Vonne knew there was more to it than that. In just two days at Sky Ranch, she could tell Astrid’s sway over these people was powerful, much stronger than she had suspected at first. That could be dangerous if Astrid ever asked them to do something illegal, or something that put them at risk.
When they reached the bunkhouse, Liza pulled off her boots and stretched out on her bed.
Vonne opened her duffle bag and took out clean underwear, a fresh T-shirt and the shorts she usually slept in. “Aren’t you going to the showers?”

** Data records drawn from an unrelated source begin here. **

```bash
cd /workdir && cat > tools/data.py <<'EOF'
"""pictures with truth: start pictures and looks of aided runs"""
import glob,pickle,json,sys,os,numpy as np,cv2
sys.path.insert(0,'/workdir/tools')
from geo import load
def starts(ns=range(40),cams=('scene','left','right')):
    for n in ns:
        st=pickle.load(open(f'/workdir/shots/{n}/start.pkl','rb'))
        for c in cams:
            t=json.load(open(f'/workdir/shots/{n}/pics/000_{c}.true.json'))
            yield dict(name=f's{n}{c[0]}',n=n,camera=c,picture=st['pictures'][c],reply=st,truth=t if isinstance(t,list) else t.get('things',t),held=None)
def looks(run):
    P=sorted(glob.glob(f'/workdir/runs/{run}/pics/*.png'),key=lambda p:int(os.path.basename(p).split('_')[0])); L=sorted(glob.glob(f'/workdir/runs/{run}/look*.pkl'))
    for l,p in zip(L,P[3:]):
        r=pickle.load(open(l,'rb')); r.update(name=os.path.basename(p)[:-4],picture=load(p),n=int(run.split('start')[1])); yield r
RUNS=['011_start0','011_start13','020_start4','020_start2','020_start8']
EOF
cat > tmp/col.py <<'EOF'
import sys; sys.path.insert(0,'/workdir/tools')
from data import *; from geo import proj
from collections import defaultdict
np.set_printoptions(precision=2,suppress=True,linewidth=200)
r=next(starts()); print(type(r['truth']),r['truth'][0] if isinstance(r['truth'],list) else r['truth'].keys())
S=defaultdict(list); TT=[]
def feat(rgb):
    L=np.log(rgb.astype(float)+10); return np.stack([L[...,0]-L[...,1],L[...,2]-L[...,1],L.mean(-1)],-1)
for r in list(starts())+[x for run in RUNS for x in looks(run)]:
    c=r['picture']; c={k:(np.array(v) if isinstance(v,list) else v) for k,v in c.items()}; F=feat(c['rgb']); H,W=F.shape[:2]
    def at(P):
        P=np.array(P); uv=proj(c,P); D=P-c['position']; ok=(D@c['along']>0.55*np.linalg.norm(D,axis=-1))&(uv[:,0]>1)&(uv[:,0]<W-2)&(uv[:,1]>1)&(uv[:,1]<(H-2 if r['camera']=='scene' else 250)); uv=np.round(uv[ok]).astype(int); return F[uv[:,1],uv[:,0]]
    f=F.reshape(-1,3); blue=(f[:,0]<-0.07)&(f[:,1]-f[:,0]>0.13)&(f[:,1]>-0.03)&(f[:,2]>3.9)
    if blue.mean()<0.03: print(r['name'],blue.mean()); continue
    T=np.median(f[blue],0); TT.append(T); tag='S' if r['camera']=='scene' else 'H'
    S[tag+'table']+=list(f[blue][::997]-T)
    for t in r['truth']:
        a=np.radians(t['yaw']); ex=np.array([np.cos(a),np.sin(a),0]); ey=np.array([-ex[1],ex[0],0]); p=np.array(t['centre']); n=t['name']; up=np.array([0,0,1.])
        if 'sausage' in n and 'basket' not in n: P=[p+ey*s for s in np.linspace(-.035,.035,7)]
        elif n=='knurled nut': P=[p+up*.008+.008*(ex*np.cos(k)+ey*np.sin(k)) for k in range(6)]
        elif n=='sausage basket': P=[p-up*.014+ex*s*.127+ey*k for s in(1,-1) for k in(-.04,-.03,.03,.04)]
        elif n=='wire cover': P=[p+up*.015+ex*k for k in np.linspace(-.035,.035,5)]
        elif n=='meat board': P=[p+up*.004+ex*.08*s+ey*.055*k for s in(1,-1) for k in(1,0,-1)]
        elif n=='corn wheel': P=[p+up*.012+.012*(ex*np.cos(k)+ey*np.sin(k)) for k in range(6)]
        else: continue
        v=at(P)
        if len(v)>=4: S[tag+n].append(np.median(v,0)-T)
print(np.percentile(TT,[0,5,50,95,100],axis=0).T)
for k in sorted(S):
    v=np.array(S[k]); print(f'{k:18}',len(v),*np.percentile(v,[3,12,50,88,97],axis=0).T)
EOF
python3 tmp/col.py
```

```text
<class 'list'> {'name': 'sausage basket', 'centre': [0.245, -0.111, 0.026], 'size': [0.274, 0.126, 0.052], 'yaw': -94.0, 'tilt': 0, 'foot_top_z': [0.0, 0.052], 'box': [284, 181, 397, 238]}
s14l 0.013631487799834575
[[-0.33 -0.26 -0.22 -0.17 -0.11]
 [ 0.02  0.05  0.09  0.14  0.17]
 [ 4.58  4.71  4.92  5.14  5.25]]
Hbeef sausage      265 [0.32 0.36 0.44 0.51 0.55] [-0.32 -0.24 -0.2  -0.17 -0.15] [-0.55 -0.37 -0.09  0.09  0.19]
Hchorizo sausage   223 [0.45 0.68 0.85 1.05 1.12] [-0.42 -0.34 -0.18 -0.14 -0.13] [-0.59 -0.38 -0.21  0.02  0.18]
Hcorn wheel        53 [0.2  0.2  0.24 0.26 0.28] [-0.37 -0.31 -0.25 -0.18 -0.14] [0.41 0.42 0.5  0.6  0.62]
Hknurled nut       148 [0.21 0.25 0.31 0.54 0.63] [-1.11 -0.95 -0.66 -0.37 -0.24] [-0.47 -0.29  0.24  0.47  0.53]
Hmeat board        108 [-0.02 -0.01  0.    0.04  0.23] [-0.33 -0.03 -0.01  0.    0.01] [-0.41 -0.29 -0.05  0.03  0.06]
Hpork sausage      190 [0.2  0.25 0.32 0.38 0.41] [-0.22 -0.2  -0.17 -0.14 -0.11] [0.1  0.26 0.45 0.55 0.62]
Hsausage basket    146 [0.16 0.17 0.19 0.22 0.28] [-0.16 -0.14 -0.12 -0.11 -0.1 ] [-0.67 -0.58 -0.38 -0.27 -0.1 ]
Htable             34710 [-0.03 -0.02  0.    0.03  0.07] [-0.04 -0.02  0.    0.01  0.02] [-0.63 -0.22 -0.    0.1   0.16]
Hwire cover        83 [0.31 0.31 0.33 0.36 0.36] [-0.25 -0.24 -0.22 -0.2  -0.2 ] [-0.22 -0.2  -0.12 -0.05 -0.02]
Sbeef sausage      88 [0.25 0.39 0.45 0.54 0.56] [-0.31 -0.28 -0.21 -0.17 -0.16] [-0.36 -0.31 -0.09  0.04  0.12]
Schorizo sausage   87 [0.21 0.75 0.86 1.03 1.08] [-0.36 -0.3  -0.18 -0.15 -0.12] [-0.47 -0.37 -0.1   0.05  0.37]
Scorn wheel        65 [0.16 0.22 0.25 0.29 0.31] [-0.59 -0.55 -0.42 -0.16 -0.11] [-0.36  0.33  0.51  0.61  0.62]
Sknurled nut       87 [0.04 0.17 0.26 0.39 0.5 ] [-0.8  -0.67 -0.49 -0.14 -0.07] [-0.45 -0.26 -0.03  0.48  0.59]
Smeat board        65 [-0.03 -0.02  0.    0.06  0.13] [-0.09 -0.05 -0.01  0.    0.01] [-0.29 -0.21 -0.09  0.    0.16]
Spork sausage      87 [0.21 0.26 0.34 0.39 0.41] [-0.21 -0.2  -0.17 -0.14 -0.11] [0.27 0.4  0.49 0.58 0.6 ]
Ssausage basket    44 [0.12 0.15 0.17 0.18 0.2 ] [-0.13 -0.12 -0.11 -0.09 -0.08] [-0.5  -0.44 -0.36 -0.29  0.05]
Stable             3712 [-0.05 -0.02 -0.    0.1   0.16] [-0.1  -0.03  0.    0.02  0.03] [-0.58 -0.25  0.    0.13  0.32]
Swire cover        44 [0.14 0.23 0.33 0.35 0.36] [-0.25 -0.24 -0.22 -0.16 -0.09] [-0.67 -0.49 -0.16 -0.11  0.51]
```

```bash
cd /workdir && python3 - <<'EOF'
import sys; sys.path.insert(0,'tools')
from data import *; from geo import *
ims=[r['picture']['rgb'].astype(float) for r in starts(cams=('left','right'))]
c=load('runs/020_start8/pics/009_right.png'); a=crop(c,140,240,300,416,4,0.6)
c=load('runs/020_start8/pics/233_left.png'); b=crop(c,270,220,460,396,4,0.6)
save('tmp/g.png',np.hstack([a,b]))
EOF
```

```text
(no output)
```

“I usually wait until the others are finishing up so I can clean the bathhouse.”
“Yeah, I noticed when I got up last night that the place had been disinfected. You should have told me. I would have helped.”
Liza waved her hand in dismissal. “Not a big deal. It’s not my favorite job, but it has to be done. It doesn’t take that long. Besides, you whined so much I hated to ask.”
“If I really thought whining would help, I would do it more.” Vonne sat down on the empty lower bunk across from Liza’s. “But I don’t mind helping. I came here to work, and if I pitch in, it’ll go even quicker.”